1895 Fat transplant surgery is performed in Germany, but the fat is reabsorbed.
1940s Japanese prostitutes, to create curves attractive to US servicemen, are injected with liquid silicone.
1950s Experiments with synthetic sponge implants fail because scientists cannot find a man-made substance that has no side-effects.
1962 Frank Gerow experiments with injectable silicone and colleague Thomas Cronin develops the liquid silicone breast implant.

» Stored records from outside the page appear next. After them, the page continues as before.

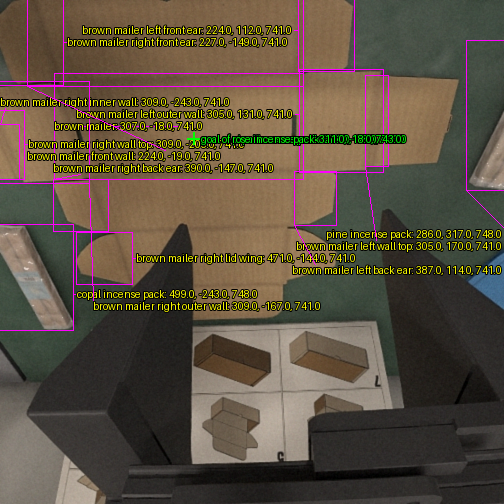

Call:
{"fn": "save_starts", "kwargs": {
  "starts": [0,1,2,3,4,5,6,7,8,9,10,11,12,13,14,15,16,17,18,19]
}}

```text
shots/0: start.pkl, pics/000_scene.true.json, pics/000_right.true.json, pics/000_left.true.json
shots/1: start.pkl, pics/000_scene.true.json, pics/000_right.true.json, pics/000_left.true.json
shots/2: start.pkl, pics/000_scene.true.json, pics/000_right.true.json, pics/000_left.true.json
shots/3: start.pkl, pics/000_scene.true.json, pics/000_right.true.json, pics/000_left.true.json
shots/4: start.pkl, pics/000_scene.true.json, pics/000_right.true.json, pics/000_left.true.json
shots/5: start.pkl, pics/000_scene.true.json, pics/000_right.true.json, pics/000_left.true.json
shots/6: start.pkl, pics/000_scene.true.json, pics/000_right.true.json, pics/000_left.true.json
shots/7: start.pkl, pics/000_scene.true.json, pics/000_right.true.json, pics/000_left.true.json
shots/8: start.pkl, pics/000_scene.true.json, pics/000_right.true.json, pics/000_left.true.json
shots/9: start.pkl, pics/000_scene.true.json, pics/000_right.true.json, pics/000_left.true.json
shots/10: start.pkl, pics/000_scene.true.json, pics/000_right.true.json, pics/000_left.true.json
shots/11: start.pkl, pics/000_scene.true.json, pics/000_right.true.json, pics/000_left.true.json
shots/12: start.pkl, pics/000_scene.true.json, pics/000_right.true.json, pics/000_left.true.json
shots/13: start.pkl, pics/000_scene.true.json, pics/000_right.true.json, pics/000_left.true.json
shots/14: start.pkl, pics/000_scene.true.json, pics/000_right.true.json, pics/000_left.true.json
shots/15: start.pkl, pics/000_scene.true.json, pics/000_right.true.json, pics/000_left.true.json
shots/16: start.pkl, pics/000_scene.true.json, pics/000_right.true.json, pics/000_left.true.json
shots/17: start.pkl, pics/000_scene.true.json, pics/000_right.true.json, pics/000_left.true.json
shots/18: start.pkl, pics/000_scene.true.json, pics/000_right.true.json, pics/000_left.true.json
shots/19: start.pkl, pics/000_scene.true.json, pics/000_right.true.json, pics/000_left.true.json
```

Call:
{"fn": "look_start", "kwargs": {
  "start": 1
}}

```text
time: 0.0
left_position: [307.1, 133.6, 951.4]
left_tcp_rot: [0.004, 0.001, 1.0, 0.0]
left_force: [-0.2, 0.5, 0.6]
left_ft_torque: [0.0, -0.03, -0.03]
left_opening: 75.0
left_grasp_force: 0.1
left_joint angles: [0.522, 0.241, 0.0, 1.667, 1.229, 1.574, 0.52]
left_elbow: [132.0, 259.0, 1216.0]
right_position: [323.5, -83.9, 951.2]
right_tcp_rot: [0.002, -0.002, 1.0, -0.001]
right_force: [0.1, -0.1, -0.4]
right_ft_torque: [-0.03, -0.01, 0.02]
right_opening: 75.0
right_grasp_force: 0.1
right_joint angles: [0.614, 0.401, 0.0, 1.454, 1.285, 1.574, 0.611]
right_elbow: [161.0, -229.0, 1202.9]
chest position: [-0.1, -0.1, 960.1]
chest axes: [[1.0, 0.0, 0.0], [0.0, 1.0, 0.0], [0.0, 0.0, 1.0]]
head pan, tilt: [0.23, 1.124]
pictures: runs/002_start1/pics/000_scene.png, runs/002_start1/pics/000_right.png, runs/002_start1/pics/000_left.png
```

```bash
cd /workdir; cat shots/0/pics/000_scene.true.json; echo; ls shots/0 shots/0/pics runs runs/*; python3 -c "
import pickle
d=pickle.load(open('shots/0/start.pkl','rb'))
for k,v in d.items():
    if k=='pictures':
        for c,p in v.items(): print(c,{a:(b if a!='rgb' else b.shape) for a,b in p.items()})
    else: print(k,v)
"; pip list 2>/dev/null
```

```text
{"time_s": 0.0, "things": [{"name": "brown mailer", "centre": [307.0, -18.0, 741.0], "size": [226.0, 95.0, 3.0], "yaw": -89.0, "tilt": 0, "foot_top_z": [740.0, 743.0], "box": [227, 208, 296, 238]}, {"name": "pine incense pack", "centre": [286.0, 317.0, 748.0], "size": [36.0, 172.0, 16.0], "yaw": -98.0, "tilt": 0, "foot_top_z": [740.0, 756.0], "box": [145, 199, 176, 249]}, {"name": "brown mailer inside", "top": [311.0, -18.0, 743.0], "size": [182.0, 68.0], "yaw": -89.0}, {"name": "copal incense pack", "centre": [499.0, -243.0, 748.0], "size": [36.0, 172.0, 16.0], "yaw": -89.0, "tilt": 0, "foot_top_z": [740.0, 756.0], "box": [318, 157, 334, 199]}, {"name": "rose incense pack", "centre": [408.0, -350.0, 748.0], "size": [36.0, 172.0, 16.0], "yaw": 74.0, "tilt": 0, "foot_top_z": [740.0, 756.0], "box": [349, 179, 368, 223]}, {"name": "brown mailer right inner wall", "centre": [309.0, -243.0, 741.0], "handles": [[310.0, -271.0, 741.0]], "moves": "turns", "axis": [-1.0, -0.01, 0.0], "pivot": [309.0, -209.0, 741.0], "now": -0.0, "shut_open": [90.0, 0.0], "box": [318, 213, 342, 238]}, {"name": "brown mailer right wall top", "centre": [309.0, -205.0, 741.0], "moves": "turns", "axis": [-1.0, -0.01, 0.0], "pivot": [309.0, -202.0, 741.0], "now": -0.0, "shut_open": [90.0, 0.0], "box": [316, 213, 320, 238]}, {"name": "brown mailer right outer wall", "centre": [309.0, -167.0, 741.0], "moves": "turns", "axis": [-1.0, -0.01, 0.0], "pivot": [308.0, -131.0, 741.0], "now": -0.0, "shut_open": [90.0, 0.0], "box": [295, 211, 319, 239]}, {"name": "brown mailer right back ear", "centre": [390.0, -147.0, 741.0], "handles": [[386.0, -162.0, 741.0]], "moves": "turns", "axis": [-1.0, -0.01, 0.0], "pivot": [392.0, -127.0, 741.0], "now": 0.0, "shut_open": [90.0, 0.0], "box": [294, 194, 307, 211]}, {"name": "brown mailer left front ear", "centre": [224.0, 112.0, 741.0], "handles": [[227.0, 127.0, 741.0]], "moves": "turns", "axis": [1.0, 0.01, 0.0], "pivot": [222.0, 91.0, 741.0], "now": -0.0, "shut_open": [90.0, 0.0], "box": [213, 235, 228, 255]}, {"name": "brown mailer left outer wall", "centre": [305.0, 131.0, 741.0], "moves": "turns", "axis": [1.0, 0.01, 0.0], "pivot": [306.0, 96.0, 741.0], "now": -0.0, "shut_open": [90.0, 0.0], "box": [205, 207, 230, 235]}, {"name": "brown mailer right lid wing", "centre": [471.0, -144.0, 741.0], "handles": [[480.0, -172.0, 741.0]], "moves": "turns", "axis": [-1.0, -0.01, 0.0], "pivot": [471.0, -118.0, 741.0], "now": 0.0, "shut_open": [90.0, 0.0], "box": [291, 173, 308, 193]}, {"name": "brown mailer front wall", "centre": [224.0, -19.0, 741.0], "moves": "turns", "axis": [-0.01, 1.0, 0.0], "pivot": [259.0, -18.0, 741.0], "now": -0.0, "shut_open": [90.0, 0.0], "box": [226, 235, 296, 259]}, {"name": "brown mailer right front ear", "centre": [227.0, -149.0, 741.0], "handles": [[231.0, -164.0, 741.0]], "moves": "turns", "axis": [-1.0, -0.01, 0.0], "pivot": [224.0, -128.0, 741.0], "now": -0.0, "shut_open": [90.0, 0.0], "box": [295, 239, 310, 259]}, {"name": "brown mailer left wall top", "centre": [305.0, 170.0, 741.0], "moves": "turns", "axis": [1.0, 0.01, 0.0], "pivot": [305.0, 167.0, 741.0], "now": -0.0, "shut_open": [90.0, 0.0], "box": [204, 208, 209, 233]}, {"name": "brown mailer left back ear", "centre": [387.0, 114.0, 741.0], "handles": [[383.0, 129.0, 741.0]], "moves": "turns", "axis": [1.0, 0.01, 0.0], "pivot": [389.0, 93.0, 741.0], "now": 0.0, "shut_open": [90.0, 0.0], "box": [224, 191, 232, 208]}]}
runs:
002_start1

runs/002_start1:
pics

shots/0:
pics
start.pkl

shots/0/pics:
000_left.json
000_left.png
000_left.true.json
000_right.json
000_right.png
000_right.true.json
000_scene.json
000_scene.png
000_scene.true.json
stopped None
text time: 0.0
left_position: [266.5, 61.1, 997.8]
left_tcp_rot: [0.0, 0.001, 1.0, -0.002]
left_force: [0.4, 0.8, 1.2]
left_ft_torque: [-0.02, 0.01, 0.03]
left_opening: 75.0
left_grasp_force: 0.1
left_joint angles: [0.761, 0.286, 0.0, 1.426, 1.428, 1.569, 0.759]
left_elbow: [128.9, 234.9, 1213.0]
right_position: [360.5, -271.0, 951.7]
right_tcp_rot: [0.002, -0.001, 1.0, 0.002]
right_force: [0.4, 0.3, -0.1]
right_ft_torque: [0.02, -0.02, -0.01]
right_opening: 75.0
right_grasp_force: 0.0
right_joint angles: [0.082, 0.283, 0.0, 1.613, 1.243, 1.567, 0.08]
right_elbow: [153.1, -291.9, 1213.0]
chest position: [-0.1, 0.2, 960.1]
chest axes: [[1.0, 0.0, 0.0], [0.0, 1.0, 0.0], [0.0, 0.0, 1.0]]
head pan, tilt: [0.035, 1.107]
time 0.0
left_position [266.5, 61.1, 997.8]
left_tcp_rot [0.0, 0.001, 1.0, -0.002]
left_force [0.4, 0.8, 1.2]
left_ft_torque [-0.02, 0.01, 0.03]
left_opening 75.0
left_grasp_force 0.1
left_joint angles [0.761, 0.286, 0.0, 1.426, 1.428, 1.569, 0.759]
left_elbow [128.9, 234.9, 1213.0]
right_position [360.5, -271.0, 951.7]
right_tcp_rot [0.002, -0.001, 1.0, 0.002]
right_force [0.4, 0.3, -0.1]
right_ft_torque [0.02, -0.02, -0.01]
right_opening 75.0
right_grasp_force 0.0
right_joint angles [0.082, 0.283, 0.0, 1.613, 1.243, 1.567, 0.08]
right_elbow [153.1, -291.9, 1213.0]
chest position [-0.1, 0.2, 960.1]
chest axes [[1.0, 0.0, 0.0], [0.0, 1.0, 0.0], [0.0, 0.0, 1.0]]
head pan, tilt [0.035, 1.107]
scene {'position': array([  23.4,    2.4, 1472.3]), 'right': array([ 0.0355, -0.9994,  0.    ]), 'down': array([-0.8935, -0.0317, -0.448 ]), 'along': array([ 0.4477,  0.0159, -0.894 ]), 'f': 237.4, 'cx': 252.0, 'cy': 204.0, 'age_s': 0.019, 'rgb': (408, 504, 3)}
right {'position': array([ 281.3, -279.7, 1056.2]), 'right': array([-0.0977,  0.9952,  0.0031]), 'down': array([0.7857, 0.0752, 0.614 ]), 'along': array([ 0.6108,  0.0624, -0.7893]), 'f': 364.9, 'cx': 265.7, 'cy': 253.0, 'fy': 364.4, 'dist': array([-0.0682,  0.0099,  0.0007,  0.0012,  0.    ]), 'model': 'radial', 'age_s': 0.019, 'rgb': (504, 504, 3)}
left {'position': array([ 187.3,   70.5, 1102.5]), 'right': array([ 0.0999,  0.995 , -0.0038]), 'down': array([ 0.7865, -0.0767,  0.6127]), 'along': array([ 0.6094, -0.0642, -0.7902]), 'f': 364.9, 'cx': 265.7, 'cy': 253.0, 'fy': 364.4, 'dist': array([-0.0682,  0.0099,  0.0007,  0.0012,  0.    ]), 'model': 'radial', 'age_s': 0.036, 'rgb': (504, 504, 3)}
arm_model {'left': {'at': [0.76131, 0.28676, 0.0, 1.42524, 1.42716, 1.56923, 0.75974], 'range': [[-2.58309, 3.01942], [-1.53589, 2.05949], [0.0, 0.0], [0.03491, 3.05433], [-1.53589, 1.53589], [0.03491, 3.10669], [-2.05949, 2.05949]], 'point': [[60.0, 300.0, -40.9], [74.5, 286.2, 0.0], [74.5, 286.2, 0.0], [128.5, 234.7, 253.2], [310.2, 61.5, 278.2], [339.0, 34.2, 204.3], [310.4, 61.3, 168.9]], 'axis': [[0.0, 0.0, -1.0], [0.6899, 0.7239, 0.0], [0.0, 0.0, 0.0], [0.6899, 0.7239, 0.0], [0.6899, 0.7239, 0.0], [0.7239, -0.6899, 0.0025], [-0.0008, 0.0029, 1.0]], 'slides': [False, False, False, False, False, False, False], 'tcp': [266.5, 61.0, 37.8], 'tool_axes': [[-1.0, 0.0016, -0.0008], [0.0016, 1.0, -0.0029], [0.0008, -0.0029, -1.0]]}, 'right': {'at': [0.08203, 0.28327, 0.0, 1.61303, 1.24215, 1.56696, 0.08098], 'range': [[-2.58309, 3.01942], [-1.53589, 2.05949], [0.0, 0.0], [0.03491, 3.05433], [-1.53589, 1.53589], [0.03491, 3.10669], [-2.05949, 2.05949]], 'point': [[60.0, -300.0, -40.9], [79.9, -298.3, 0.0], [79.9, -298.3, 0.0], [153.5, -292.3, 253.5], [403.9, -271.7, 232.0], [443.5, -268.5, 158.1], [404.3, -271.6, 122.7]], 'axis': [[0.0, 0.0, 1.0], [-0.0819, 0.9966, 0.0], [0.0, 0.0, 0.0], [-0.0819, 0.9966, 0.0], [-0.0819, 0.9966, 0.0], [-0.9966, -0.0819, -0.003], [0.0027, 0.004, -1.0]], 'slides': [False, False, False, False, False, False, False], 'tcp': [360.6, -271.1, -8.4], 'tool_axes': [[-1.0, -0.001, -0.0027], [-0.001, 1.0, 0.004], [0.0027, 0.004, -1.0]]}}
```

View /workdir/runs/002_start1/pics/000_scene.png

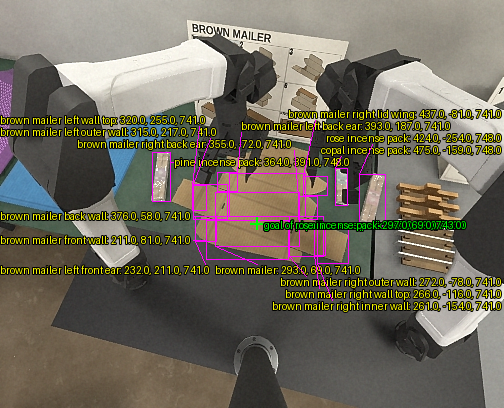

1963 Cronin makes the implants commercially with Dow Corning, producing a thin-walled silastic capsule filled with a runny silicone gel.
1965 Introduction of the saline implant, a silicone capsule containing saline solution.
Mid-1970s Second-generation implants are developed. With a thinner shell wall and slightly thicker gel, they feel softer but the thinner shell causes problems.
Early 1980s Implants have a stronger silicone shell and thicker gel.
1988-1991 US medical regulator (FDA) is notified of problems with early-generation implants.
Early 1990s Fourth-generation implants introduced. They are rounded and contain a more cohesive silicone gel.
1992 FDA imposes moratorium on silicone-gel breast implants.
1993 Fifth-generation implants developed, tear-drop shaped and in high cohesive form.
1994 Plaintiffs win global settlement of $3.5 billion from implant makers. Dow Corning goes into chapter 11 bankruptcy.
2006 FDA lifts its restrictions after studies show no link between silicone breast implants and adverse health affects.